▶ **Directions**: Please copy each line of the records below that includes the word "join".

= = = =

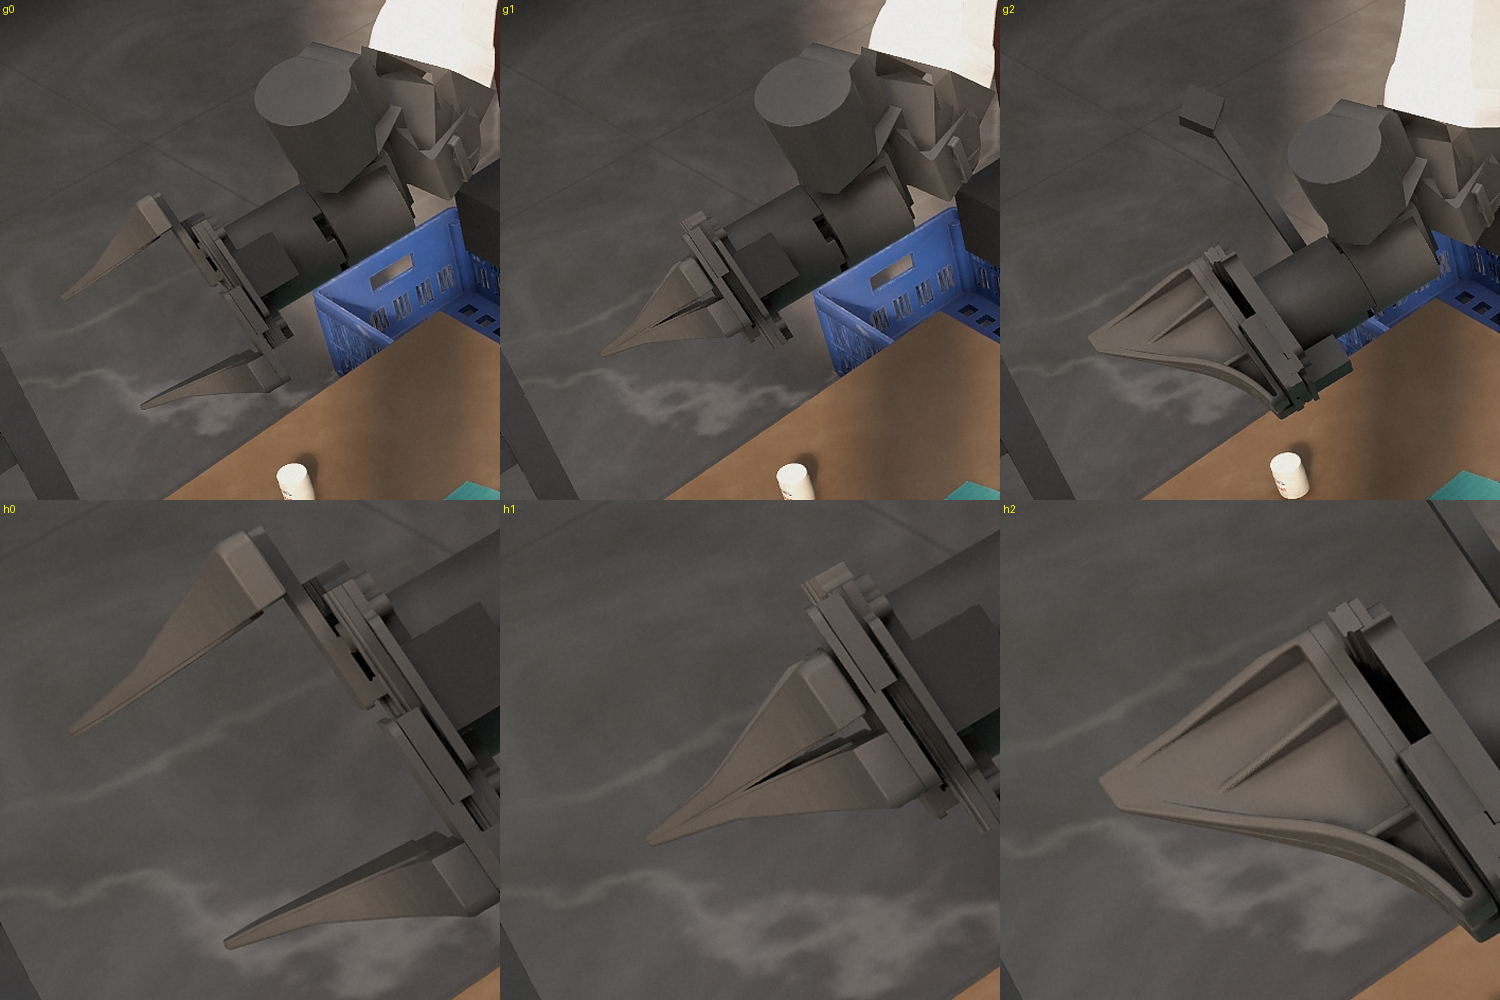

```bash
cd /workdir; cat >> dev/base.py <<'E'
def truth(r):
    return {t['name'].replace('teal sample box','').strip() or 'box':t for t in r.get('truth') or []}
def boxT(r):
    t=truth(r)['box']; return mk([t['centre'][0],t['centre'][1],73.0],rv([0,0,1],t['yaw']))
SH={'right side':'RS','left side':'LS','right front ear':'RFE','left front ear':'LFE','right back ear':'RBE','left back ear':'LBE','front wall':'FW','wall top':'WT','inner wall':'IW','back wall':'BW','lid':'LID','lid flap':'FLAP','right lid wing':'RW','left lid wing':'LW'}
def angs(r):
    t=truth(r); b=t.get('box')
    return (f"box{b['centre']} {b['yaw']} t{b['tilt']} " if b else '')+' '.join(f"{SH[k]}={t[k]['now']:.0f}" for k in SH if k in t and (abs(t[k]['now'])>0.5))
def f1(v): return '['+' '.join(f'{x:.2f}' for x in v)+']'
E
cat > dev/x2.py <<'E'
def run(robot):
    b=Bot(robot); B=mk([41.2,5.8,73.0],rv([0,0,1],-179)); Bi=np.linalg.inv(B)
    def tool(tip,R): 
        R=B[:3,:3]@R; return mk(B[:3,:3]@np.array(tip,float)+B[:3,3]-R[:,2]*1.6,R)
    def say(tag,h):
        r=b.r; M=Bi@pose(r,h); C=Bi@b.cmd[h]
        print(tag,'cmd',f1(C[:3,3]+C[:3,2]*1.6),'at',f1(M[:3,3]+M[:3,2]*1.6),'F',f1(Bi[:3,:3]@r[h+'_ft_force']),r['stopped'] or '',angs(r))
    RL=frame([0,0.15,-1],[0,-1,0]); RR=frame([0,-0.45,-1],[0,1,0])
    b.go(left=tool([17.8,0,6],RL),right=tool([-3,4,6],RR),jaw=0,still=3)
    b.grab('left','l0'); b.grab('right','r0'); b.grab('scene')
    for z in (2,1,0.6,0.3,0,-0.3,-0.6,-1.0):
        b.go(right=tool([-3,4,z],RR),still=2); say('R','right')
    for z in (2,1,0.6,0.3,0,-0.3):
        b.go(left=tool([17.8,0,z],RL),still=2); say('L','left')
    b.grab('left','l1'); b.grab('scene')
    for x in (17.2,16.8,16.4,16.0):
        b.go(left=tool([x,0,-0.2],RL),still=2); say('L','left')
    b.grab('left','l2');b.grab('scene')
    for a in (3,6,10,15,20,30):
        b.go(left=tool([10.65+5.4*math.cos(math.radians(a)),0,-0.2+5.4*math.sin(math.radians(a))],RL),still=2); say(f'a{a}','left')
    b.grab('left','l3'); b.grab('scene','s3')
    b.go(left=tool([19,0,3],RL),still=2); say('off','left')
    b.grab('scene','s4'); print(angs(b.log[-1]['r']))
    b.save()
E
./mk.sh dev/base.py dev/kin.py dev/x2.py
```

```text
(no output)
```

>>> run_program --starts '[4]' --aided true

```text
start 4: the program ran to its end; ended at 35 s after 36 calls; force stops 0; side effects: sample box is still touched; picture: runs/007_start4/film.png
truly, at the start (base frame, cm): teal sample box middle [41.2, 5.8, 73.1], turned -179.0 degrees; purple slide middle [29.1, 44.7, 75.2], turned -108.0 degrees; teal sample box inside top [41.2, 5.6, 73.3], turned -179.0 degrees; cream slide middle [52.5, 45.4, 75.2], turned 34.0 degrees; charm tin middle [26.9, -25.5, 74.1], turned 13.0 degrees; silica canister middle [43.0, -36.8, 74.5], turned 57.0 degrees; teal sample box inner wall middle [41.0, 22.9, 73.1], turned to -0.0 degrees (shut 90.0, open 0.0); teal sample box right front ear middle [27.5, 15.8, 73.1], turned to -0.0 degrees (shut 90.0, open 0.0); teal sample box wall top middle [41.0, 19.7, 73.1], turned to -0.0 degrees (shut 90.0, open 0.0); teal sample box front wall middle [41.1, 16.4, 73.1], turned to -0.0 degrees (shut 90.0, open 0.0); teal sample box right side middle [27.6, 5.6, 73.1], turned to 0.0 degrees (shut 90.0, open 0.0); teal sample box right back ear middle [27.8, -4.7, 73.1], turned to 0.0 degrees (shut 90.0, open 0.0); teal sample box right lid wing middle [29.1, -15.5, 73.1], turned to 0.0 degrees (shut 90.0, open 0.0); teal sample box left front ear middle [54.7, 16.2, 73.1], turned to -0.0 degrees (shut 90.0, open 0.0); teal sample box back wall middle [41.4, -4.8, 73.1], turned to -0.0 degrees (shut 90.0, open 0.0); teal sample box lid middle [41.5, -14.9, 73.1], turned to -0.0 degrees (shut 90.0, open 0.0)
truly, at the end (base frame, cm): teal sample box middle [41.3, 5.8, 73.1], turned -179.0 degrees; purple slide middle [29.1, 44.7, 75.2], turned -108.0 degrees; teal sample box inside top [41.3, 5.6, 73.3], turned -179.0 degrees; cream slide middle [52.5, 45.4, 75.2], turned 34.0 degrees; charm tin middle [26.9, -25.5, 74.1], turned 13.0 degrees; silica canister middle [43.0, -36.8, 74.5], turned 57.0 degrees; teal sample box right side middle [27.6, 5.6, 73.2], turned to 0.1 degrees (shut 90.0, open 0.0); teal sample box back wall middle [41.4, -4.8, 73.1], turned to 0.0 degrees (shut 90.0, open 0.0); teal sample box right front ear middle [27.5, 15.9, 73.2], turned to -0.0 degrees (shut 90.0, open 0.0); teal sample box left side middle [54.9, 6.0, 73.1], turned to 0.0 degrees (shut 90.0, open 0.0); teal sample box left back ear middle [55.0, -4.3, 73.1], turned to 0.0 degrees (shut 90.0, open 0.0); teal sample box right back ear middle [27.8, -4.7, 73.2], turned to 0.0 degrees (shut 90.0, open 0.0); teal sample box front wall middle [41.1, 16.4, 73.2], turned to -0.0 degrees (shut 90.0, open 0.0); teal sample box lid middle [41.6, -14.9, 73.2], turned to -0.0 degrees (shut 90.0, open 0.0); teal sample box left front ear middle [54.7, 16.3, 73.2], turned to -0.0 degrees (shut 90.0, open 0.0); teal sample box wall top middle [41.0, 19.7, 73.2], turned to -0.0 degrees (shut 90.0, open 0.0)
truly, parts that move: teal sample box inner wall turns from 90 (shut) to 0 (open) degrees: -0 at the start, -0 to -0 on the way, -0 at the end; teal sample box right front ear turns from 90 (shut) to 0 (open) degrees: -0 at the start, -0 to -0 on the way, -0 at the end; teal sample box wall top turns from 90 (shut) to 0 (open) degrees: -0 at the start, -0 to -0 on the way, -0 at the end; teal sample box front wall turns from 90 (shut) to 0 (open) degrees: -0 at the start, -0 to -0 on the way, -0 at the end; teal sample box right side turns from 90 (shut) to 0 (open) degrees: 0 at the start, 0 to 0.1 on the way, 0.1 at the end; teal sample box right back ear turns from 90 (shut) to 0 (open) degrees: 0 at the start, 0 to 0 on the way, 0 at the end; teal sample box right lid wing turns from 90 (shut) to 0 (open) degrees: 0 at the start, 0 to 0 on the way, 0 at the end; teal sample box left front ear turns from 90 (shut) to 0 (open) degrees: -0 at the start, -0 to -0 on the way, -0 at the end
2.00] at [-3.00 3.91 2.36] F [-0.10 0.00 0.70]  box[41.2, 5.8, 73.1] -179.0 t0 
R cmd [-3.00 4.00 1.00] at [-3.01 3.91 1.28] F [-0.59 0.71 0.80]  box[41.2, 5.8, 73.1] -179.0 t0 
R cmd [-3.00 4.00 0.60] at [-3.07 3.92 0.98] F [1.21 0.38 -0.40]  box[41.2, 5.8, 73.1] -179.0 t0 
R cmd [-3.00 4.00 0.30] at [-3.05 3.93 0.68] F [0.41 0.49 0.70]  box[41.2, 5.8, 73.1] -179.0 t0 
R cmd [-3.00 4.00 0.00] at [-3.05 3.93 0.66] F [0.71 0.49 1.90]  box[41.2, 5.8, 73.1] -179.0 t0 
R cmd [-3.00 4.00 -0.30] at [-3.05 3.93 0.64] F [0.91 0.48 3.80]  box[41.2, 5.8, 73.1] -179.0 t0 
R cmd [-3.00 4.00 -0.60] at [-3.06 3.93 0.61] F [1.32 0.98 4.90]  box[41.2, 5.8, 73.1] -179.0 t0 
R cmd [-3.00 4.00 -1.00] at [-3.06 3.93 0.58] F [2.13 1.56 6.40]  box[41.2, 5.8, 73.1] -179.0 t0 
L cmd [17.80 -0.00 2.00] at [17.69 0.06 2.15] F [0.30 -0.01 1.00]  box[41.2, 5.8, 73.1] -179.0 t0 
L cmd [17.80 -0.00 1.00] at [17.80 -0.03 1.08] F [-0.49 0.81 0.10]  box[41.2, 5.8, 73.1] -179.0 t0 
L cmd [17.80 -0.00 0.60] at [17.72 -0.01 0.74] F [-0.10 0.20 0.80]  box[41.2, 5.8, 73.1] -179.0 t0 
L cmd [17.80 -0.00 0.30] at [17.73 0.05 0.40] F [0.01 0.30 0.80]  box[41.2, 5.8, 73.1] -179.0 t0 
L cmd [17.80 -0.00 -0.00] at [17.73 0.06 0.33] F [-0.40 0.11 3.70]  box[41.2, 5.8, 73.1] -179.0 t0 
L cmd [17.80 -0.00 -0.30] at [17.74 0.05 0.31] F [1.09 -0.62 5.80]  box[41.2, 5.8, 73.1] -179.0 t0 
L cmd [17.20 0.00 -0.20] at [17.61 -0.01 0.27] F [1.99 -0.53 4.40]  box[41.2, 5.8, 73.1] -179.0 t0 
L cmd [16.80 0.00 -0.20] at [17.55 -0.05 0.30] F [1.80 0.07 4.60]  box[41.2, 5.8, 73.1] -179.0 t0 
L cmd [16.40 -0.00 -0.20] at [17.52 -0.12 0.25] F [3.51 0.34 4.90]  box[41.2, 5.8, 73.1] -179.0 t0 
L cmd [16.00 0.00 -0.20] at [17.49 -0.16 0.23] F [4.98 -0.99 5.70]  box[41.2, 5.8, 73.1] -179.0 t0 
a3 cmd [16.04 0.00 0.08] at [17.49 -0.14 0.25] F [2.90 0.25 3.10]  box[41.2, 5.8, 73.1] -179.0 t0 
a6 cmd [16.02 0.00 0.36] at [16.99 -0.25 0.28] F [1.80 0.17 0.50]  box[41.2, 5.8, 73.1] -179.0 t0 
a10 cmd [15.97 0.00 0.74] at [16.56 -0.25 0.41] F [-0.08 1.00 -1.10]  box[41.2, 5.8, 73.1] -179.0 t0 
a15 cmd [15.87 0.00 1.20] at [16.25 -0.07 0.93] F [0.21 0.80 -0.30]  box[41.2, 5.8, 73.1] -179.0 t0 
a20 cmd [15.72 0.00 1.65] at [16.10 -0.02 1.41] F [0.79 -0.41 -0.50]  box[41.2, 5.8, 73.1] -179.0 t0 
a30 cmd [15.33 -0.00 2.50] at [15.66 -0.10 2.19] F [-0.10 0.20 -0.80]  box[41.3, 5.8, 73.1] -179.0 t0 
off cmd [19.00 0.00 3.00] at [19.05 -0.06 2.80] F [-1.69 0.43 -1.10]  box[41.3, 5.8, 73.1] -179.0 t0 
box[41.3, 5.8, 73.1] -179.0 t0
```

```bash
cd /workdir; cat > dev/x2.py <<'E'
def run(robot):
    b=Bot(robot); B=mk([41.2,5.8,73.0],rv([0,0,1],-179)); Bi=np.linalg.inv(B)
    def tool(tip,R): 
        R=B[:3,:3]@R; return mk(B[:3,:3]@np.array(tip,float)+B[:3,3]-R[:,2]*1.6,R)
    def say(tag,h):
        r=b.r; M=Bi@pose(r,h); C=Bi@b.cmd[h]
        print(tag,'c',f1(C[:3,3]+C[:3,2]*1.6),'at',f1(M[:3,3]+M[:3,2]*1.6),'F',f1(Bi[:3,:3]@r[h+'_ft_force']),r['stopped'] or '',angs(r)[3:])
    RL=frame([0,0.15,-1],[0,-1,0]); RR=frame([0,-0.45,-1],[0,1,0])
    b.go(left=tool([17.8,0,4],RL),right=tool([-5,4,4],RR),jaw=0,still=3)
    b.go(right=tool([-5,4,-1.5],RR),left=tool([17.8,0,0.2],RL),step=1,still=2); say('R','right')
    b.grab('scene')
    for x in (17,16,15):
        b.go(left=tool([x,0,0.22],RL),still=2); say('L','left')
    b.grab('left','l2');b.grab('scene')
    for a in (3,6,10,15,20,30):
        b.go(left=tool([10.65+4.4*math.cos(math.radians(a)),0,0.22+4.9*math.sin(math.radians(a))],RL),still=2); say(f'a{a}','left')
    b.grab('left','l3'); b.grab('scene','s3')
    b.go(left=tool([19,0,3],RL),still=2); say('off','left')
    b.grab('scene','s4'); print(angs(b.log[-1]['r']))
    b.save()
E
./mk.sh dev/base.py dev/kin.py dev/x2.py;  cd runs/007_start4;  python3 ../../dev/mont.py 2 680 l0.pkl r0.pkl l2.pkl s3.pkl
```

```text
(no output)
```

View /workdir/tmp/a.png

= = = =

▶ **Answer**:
    return (f"box{b['centre']} {b['yaw']} t{b['tilt']} " if b else '')+' '.join(f"{SH[k]}={t[k]['now']:.0f}" for k in SH if k in t and (abs(t[k]['now'])>0.5))
def f1(v): return '['+' '.join(f'{x:.2f}' for x in v)+']'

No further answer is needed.